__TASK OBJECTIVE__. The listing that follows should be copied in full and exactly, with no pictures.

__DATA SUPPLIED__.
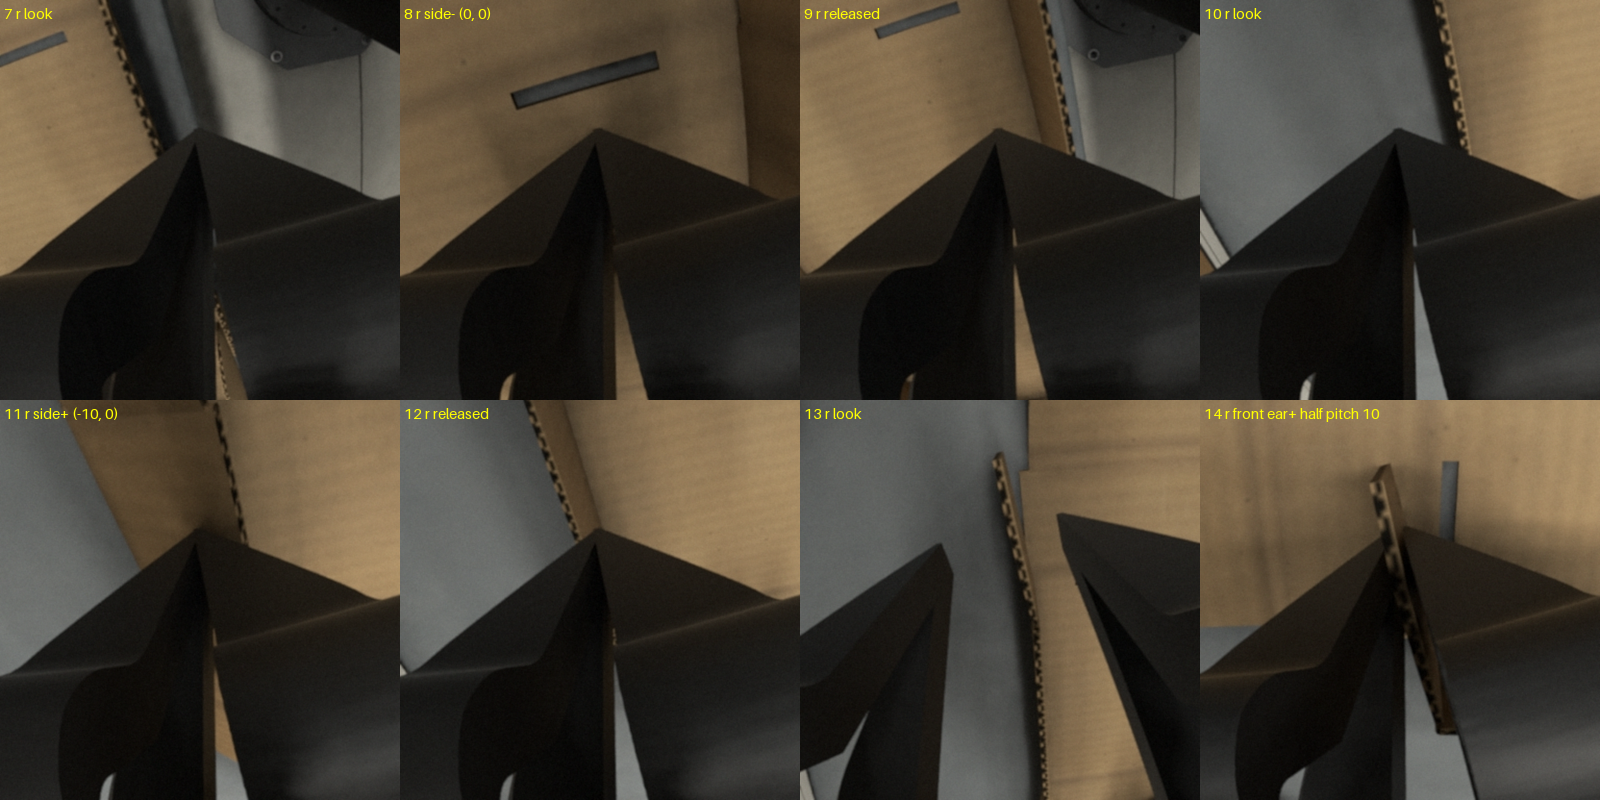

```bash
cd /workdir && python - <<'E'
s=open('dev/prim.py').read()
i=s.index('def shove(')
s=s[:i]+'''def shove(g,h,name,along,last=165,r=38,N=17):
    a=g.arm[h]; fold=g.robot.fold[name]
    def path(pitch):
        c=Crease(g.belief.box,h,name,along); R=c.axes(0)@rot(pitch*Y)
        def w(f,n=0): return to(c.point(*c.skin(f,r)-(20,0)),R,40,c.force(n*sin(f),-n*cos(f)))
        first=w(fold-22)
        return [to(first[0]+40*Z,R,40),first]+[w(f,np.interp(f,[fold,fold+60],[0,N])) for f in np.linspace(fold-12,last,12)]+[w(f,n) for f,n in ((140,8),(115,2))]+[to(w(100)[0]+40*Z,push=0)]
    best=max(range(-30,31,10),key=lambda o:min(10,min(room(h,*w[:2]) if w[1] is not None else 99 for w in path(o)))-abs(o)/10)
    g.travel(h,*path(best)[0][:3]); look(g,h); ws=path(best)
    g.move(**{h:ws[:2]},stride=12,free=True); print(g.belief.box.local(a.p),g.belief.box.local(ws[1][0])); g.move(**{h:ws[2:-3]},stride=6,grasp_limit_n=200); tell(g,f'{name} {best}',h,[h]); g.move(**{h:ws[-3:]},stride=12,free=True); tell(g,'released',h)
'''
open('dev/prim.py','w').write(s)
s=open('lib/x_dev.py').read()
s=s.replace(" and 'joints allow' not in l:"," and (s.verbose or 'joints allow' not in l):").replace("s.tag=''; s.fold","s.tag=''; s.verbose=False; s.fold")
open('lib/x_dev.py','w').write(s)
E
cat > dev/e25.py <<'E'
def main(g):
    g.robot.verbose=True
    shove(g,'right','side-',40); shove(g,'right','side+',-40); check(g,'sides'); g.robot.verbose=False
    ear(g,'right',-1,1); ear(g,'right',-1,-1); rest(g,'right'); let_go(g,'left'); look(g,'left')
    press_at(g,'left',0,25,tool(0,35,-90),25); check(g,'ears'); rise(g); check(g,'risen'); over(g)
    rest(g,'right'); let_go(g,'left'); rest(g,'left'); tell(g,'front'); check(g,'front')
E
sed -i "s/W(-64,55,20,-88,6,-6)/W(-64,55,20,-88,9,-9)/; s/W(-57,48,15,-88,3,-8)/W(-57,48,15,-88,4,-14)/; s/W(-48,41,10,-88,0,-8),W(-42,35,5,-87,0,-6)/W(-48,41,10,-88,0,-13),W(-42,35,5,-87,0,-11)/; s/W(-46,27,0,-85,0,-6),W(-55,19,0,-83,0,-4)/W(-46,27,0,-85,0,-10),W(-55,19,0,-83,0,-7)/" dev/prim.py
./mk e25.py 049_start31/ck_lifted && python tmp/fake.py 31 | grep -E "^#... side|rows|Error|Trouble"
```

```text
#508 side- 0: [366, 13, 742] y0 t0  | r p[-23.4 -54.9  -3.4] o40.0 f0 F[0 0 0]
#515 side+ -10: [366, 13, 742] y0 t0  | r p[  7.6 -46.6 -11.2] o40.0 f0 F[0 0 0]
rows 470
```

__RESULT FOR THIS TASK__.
```bash
cd /workdir && python - <<'E'
s=open('dev/prim.py').read()
i=s.index('def shove(')
s=s[:i]+'''def shove(g,h,name,along,last=165,r=38,N=17):
    a=g.arm[h]; fold=g.robot.fold[name]
    def path(pitch):
        c=Crease(g.belief.box,h,name,along); R=c.axes(0)@rot(pitch*Y)
        def w(f,n=0): return to(c.point(*c.skin(f,r)-(20,0)),R,40,c.force(n*sin(f),-n*cos(f)))
        first=w(fold-22)
        return [to(first[0]+40*Z,R,40),first]+[w(f,np.interp(f,[fold,fold+60],[0,N])) for f in np.linspace(fold-12,last,12)]+[w(f,n) for f,n in ((140,8),(115,2))]+[to(w(100)[0]+40*Z,push=0)]
    best=max(range(-30,31,10),key=lambda o:min(10,min(room(h,*w[:2]) if w[1] is not None else 99 for w in path(o)))-abs(o)/10)
    g.travel(h,*path(best)[0][:3]); look(g,h); ws=path(best)
    g.move(**{h:ws[:2]},stride=12,free=True); print(g.belief.box.local(a.p),g.belief.box.local(ws[1][0])); g.move(**{h:ws[2:-3]},stride=6,grasp_limit_n=200); tell(g,f'{name} {best}',h,[h]); g.move(**{h:ws[-3:]},stride=12,free=True); tell(g,'released',h)
'''
open('dev/prim.py','w').write(s)
s=open('lib/x_dev.py').read()
s=s.replace(" and 'joints allow' not in l:"," and (s.verbose or 'joints allow' not in l):").replace("s.tag=''; s.fold","s.tag=''; s.verbose=False; s.fold")
open('lib/x_dev.py','w').write(s)
E
cat > dev/e25.py <<'E'
def main(g):
    g.robot.verbose=True
    shove(g,'right','side-',40); shove(g,'right','side+',-40); check(g,'sides'); g.robot.verbose=False
    ear(g,'right',-1,1); ear(g,'right',-1,-1); rest(g,'right'); let_go(g,'left'); look(g,'left')
    press_at(g,'left',0,25,tool(0,35,-90),25); check(g,'ears'); rise(g); check(g,'risen'); over(g)
    rest(g,'right'); let_go(g,'left'); rest(g,'left'); tell(g,'front'); check(g,'front')
E
sed -i "s/W(-64,55,20,-88,6,-6)/W(-64,55,20,-88,9,-9)/; s/W(-57,48,15,-88,3,-8)/W(-57,48,15,-88,4,-14)/; s/W(-48,41,10,-88,0,-8),W(-42,35,5,-87,0,-6)/W(-48,41,10,-88,0,-13),W(-42,35,5,-87,0,-11)/; s/W(-46,27,0,-85,0,-6),W(-55,19,0,-83,0,-4)/W(-46,27,0,-85,0,-10),W(-55,19,0,-83,0,-7)/" dev/prim.py
./mk e25.py 049_start31/ck_lifted && python tmp/fake.py 31 | grep -E "^#... side|rows|Error|Trouble"
```

```text
#508 side- 0: [366, 13, 742] y0 t0  | r p[-23.4 -54.9  -3.4] o40.0 f0 F[0 0 0]
#515 side+ -10: [366, 13, 742] y0 t0  | r p[  7.6 -46.6 -11.2] o40.0 f0 F[0 0 0]
rows 470
```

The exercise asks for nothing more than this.